The interior of a spa business is a powerful communicator, and a well-designed space begins its healing work immediately. Achieving this critical effect involves a change in lighting and color, flooring, ceiling height and acoustics. Other important elements include traffic flow, focal points, sounds and smells.
Entrance and check-in
The entrance area should communicate a gentle shift from the outside world into the womb of the spa. All of the senses should adjust quickly and easily to the space. Checking in should be a simple process. A nicely designed counter should be visible upon entering. Background music helps to mute personal conversations and entertain waiting clients.
After the client checks in, guide her to a waiting lounge to help her prepare psychologically and physically for the treatment. Filling the room with comfortable furniture, healthy plants and floral arrangements, and inspirational artwork sets a relaxing mood. An area with informative reading material and healthy beverages also goes a long way toward building client satisfaction and loyalty. Again, soft music or the sound of bubbling water contributes to the overall environment.

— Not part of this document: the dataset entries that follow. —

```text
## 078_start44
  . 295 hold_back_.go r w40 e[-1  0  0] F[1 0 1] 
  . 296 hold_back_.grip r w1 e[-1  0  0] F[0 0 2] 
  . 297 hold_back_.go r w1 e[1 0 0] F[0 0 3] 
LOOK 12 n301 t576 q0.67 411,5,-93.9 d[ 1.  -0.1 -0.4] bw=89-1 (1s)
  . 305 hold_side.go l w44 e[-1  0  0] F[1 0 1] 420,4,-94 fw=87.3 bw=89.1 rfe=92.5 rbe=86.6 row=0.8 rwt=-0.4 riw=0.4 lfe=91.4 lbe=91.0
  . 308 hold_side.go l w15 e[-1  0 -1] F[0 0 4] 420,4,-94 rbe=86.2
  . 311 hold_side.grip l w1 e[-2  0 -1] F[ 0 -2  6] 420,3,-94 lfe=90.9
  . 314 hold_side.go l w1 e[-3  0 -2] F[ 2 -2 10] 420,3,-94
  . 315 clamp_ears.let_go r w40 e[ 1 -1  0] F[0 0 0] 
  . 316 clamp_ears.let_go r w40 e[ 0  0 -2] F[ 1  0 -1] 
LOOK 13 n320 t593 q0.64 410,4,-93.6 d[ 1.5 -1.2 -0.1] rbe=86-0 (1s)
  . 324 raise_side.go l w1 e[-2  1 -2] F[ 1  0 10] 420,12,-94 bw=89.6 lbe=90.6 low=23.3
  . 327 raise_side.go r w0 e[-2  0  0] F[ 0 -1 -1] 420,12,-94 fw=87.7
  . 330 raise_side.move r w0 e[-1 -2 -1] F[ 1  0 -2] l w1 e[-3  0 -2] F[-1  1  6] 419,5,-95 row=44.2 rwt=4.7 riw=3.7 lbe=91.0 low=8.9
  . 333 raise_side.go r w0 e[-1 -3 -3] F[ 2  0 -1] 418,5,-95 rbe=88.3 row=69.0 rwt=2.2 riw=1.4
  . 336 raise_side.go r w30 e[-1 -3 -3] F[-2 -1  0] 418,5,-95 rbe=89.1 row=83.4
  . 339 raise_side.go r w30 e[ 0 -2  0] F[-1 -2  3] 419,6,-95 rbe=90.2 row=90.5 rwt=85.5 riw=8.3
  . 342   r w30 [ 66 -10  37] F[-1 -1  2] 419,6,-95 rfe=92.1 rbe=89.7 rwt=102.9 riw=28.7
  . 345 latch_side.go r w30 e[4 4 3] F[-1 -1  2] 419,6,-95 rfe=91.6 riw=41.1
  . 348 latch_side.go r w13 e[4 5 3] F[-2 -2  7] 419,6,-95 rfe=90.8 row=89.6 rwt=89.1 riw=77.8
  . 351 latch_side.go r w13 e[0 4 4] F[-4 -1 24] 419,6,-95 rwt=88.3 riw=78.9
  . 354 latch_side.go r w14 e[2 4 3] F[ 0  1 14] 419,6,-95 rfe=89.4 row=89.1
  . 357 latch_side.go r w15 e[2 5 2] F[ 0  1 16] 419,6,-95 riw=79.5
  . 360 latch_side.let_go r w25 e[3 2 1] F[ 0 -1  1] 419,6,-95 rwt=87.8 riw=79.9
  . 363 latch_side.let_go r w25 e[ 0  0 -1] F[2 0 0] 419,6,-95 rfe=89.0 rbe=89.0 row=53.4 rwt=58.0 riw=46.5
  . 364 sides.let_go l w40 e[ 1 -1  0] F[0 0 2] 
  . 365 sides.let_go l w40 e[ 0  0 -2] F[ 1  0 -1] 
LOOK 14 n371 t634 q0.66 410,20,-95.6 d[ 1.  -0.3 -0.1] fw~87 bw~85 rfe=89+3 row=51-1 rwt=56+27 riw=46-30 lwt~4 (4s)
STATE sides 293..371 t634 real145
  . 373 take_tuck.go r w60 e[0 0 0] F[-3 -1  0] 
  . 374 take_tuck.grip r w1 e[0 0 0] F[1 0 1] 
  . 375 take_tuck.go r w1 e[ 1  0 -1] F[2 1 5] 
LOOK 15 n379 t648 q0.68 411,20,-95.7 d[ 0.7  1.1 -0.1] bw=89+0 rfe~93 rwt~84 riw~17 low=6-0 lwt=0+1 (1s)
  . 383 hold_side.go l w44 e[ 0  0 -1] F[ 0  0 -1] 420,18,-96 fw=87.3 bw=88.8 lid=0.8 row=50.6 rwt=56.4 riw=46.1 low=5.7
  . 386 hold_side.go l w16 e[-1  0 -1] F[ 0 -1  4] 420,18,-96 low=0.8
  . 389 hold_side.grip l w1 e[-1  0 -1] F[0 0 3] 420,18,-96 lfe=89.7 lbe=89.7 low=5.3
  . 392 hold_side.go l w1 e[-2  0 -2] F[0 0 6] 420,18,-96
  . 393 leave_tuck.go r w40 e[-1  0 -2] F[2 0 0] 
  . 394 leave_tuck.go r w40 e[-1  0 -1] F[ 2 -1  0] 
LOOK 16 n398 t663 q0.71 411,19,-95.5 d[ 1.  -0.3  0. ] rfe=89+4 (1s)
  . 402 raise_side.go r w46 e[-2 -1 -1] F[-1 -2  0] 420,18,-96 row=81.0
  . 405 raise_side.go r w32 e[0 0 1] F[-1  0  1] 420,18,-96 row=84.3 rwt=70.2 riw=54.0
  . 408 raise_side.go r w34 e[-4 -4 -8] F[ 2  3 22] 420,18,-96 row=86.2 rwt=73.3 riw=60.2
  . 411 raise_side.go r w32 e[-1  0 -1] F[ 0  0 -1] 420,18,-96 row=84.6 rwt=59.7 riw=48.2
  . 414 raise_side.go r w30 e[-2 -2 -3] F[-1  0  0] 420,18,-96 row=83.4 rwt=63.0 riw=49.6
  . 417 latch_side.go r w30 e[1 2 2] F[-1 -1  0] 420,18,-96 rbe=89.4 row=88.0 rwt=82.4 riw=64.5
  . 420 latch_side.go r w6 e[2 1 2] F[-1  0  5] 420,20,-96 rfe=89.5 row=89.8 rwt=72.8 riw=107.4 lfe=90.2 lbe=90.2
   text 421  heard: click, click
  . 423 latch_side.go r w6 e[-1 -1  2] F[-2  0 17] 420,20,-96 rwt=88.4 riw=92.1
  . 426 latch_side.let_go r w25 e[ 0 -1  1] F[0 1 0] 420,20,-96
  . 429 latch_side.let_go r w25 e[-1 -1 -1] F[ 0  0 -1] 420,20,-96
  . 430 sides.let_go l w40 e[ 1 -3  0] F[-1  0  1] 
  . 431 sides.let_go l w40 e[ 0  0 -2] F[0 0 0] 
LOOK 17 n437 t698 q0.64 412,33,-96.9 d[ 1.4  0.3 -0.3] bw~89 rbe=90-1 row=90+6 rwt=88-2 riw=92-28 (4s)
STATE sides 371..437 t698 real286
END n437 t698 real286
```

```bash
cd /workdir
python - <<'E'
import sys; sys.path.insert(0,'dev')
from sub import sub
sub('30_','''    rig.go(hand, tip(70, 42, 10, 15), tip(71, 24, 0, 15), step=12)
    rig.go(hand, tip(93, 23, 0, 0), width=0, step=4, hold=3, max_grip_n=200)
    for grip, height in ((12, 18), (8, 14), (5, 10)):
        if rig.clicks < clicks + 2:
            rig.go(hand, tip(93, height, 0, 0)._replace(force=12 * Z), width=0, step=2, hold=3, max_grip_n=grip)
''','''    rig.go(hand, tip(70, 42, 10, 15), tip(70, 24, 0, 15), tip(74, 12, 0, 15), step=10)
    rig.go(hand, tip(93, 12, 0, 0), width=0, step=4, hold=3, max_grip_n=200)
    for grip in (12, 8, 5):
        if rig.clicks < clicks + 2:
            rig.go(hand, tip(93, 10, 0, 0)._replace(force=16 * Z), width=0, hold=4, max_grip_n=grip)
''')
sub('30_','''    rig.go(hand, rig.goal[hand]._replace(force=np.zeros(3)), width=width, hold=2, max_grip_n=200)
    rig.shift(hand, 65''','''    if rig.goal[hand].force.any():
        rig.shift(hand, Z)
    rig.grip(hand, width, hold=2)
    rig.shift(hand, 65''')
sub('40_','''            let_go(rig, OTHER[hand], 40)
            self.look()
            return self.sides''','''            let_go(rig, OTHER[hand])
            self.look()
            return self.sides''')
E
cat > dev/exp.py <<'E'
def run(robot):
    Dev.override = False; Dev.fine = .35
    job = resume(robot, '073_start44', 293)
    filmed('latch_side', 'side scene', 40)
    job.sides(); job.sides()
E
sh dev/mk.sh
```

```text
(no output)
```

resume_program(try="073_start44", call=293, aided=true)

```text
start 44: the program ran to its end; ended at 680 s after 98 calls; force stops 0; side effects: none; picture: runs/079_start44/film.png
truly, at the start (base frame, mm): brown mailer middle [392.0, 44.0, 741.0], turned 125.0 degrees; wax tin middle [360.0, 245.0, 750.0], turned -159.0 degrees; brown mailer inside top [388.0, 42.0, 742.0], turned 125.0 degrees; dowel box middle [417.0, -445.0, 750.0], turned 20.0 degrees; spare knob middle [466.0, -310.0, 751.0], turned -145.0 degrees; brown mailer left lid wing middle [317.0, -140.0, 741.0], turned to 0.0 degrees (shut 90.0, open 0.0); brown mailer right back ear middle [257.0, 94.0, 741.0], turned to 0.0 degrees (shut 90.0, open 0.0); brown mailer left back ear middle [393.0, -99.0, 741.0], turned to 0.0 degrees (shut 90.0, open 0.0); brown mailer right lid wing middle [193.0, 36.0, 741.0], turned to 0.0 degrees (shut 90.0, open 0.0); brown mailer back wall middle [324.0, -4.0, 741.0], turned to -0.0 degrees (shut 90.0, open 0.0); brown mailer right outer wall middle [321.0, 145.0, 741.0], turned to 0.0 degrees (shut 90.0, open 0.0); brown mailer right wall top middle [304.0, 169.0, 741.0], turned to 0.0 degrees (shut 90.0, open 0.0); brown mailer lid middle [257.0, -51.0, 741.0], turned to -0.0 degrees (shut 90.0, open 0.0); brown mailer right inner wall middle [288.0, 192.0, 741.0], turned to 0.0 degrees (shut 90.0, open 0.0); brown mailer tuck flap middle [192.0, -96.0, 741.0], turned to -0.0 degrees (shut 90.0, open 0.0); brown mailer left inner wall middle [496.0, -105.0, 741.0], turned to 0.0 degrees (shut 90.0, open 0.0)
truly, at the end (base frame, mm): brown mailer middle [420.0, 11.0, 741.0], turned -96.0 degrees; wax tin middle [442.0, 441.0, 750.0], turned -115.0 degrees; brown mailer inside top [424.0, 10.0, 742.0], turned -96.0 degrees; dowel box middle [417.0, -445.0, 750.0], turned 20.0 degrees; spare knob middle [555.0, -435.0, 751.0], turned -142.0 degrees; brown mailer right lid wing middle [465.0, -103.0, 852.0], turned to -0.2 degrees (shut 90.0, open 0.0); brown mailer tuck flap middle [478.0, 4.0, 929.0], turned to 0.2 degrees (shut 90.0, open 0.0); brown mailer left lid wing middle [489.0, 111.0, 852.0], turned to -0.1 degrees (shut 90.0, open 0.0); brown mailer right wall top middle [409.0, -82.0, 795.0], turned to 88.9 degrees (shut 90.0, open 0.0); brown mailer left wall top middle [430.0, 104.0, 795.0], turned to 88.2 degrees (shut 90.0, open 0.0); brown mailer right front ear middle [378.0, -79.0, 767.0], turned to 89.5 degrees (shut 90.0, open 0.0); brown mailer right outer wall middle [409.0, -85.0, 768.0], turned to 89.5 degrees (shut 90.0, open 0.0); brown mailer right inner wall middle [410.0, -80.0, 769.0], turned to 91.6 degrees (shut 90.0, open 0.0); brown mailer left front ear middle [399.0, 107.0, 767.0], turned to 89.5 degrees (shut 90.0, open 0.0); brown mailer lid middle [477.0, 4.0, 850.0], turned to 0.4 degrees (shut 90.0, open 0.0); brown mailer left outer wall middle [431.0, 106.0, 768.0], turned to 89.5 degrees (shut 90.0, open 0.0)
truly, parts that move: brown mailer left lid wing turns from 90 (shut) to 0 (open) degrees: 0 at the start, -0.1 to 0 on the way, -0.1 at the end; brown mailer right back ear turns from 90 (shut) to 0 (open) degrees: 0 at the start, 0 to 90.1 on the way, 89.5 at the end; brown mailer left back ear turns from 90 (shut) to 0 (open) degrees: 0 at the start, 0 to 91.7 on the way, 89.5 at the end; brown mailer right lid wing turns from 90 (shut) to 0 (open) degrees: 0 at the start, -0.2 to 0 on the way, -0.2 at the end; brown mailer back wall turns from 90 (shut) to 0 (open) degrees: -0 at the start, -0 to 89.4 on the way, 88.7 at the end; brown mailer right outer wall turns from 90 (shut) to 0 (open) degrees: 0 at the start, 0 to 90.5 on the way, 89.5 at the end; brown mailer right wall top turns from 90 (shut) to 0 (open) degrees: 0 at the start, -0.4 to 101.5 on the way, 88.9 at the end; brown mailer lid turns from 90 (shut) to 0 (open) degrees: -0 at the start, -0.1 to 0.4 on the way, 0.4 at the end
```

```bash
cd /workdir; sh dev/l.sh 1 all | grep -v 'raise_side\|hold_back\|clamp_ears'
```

As the client leaves the waiting lounge and enters the tranquil space of the spa, another transition takes place. In preparation, she changes clothes and uses the restroom before being led into the treatment room. Both of these areas need to be private, professional, clean and quiet, without a clinical feel. Avoid the standard 2 x 4-foot dropped acoustic ceiling panels, vinyl composition floor tile, fluorescent lights and white walls.